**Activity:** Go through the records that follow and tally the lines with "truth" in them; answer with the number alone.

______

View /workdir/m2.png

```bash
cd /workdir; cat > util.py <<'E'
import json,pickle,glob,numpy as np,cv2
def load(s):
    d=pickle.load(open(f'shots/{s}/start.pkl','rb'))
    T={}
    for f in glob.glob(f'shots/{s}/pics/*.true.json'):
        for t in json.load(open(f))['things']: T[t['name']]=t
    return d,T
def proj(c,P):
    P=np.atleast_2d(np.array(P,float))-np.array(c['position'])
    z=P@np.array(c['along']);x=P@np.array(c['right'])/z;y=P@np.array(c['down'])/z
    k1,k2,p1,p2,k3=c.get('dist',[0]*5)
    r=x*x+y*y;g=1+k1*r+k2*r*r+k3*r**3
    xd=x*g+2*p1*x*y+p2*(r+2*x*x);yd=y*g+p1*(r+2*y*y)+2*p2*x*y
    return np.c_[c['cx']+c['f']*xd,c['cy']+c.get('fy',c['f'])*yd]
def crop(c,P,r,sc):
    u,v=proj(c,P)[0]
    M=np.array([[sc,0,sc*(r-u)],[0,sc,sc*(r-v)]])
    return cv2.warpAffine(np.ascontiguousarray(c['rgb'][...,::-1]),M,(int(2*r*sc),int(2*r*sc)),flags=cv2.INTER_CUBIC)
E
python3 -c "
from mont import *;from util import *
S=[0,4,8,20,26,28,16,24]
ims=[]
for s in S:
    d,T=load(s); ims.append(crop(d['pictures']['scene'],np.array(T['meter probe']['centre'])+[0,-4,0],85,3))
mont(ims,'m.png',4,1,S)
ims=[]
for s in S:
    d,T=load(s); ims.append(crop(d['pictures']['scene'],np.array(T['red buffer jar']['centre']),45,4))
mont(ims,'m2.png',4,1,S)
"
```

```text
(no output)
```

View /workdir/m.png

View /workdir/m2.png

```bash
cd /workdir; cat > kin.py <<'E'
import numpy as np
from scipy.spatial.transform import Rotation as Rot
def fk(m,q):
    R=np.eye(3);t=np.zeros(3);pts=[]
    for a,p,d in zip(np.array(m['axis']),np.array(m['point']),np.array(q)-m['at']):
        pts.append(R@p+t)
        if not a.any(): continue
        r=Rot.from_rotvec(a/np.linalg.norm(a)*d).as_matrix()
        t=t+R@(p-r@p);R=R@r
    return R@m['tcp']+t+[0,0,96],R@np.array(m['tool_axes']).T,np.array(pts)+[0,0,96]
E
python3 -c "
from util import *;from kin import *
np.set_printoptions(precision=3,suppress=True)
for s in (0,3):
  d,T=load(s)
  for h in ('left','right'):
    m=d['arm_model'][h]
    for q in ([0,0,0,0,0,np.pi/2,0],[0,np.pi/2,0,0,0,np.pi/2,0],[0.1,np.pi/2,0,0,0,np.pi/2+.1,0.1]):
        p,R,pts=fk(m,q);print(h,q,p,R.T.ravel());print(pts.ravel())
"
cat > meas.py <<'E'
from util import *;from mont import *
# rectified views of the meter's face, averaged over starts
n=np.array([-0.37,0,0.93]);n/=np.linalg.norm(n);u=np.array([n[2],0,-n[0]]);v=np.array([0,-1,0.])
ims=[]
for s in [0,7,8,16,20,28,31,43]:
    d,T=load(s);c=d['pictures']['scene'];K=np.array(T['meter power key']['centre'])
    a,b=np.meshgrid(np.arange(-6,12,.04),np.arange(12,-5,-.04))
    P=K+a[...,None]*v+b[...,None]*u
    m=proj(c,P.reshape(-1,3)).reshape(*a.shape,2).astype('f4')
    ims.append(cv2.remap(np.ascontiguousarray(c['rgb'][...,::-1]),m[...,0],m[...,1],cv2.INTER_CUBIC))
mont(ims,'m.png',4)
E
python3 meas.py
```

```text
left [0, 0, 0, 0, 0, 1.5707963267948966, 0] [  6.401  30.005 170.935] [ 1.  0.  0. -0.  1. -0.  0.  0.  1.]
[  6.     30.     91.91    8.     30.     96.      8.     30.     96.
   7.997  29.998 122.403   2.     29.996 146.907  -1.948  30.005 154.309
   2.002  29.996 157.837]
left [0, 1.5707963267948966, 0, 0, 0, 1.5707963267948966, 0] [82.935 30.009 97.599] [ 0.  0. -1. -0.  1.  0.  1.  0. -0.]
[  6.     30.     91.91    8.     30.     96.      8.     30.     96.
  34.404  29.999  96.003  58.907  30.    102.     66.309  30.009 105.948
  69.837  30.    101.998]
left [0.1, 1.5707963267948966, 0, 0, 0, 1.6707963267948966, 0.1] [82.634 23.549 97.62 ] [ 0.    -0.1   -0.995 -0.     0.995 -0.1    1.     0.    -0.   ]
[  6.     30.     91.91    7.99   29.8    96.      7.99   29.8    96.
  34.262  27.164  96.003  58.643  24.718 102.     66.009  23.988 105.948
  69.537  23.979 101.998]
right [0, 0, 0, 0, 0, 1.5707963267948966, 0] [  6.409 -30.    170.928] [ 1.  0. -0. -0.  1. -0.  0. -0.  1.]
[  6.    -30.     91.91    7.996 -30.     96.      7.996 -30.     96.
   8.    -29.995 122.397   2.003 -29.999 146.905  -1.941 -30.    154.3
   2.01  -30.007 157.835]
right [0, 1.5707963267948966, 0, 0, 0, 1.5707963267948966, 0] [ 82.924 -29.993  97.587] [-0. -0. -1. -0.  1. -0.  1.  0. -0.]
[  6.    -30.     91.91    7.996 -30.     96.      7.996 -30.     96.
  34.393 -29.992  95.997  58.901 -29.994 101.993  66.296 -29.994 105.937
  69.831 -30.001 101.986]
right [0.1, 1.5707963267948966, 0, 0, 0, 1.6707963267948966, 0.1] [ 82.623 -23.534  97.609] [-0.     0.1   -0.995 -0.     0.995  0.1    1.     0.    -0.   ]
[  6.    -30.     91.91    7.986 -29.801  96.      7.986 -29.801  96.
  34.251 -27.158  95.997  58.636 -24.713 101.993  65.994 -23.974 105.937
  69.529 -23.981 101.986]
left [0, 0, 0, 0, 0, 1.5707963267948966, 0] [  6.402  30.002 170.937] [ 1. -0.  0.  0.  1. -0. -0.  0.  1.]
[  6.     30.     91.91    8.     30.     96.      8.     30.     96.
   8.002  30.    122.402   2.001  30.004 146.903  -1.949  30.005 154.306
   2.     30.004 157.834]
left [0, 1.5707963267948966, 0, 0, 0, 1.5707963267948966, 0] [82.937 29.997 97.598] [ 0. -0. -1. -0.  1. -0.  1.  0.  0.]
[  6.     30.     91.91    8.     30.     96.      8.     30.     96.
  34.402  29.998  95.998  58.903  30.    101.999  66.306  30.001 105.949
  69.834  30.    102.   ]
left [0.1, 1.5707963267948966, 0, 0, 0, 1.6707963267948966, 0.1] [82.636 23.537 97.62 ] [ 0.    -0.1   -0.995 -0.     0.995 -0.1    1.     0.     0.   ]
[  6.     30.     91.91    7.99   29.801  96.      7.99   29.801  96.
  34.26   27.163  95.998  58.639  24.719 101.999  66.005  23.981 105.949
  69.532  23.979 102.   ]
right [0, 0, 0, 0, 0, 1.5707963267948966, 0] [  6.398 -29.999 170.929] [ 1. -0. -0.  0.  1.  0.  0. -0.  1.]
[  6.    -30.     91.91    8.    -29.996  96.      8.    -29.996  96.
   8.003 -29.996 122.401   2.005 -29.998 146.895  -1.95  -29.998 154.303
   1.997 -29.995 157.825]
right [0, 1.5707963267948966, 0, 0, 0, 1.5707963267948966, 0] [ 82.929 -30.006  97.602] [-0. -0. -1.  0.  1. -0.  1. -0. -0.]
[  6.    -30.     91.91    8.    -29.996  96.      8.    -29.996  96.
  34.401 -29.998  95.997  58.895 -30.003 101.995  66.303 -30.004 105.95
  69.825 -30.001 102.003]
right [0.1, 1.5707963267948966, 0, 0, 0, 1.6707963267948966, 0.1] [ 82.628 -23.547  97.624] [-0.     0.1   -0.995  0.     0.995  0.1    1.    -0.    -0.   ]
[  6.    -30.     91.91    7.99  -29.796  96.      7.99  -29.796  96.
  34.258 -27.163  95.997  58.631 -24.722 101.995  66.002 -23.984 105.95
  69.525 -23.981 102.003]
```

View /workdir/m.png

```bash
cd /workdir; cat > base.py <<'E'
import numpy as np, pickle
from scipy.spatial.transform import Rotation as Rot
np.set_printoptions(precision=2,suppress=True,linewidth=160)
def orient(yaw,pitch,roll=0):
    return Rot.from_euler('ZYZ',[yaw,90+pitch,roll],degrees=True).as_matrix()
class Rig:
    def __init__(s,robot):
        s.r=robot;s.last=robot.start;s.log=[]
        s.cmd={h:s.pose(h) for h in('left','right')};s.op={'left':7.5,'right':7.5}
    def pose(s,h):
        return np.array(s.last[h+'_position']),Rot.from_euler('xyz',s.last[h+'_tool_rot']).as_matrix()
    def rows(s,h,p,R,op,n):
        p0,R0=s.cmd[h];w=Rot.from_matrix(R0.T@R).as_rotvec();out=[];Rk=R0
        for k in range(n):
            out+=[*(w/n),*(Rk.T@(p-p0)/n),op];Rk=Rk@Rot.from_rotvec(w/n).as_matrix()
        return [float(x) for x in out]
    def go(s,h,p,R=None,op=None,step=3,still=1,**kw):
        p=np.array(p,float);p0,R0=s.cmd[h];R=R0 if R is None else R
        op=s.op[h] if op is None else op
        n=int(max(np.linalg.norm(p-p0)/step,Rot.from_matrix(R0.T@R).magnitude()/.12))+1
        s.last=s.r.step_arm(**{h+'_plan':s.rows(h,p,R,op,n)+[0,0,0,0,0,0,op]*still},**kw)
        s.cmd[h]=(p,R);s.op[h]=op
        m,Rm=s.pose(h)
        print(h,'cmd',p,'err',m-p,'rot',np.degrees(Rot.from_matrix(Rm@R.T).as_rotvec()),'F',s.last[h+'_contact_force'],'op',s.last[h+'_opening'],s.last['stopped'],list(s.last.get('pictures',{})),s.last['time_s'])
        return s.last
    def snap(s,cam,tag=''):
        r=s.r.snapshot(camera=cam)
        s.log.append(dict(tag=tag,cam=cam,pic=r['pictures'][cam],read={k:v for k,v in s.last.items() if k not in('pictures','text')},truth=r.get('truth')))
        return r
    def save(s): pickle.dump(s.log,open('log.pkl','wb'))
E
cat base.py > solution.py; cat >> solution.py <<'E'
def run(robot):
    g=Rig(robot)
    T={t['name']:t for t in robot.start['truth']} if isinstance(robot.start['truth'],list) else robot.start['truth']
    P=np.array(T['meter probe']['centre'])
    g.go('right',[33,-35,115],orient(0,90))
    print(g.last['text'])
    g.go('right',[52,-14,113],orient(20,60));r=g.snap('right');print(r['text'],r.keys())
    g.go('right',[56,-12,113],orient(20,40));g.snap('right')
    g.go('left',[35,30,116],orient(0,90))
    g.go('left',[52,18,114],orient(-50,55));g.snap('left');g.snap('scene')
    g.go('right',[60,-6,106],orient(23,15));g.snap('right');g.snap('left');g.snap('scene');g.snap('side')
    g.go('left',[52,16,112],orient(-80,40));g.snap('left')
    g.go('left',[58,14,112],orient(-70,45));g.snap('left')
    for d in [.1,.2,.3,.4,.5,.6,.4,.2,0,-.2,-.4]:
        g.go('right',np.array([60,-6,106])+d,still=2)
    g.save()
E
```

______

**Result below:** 2